Open simonameiler opened 3 years ago

simonameiler commented 3 years ago

The frequency_from_tracks() function sets hazard frequencies in the TropCylone Module. I discovered a minor inconsistency for tracks sets of a given time period that contain single tracks crossing the dateline. For example, there are tracks in the WP basin that start in 2018 and continue to 2019. This yields a minor error in the hazard.frequency.

One possible workaround is to correct the frequency of that hazard set manually. Generally, frequencies for IBTrACS are set as "self.frequency = np.ones(self.event_id.size) / (year_delta * ens_size)". When regarding historical records only (no TCTracks.calc_perturbed_trajectories), ens_size = 1. Hence, knowing your year_delta, you can adjust the frequency: hazard.frequency = np.ones(hazard.event_id.size) / year_delta

chahank commented 3 years ago

What exactly is the inconsistency? I do not understand why ens_size would change something.

simonameiler commented 3 years ago

What exactly is the inconsistency? I do not understand why ens_size would change something.

It's not about ens_sizebut about the year_delta. For example, if you read in IBTrACS from 1980 - 2018, thus covering 39 years worth of tracks, the hazard frequency should be set for each track as 1/39 years. But CLIMADA gets the year_delta wrong if a track crosses the dateline to 2019. Then it calculates the frequency as 1/40.

chahank commented 3 years ago

Really? As far as I know, the event date is set from the date of the first data point in the track. Hence, it should not happen that reading IBTracks from 1980-2018 results in a Hazard with an event in 2019. Could you please post an example of where this happens?

tovogt commented 3 years ago

I don't know whether that's the reason for this issue, but I have to admit that read_ibtracs_netcdf filters for the year range before discarding time steps in the track. That means that it can happen that a track originates in 2018 (i.e. some agency started reporting about it in 2018), but the user-selected agency only started to report about that track in 2019.

However, I don't think we should change this.

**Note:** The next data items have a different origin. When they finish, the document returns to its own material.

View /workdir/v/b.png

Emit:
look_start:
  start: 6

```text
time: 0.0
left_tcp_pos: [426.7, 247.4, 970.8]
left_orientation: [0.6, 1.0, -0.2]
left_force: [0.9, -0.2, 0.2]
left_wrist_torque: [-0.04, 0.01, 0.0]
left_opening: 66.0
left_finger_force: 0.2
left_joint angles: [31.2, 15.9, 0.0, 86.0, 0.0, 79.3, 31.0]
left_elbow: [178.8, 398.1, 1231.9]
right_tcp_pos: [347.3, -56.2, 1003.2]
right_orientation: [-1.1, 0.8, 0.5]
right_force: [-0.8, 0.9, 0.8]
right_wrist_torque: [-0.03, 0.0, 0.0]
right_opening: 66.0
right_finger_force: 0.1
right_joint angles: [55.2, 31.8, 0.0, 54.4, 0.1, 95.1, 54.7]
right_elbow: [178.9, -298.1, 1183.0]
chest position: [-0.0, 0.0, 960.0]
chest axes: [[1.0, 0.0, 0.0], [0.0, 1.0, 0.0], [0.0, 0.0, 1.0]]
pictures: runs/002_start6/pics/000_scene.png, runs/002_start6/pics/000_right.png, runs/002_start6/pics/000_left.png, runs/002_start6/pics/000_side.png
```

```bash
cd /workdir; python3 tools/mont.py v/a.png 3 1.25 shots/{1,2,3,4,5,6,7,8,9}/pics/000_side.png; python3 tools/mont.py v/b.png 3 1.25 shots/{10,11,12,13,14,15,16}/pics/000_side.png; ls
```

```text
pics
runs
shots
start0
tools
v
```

It somehow feels right since the storm did originate in 2018, we just don't have sufficient data to describe what it did in 2018. It might even be that we can describe what it did in 2018, but we still discard the 2018 part because it doesn't satisfy CLIMADA's minimum requirements for data completeness (must have pressure and wind and location).

bguillod commented 3 years ago

Method frequency_from_tracks does not use the event date of the TropCyclone(Hazard) object, but the time coordinate of the TCTracks object data list: Hence it rather uses the minimum and maximum date of all dates within all tracks:

year_max = np.amax([t.time.dt.year.values.max() for t in tracks])
year_min = np.amin([t.time.dt.year.values.min() for t in tracks])

I fully agree that this is an issue and it would be better to have a stricter way of defining the number of years.

Also, I think another disturbing fact is that if you read data for the Southern Hemisphere, you probably don't want to cut-off a season in the middle, so ideally you'd want a date range such as 1980-07-01 to 2020-06-30.

I'm not sure what the best solution is, but one option would be that the TCTracks object contains an attribute indicating the number of years that have been loaded, and set_from_tracks uses that to set frequency. However, the method would then only work via a TCTracks object so that will limit it's applicability in the future... Although that's the same with the current method frequency_from_tracks.

chahank commented 3 years ago

Thanks for the clarification @simonameiler @tovogt @bguillod !

The issue is interesting. Allocating the frequency based on the number of years in a variable fashion is in many ways a flawed approach. This is probably worth a larger discussion. But to keep this issue on track (:D), can we really scientifically justify that this one year fluctuation is relevant?

bguillod commented 3 years ago

Let's imagine a case that currently (admittedly) doesn't exist in CLIMADA, but that potentially could exist with the future API: you query all TropCyclone events that are affecting a given country. If you load data for 1981-2020 (40 years) There could be no event in 1981-1983, 2019 and 2020 in that country, hence the min/max year of your event set are going to be 1984-2018, so 35 years instead of 40. Hence you wouldn't want to estimate frequencies from that, but rather from a total of 40 years.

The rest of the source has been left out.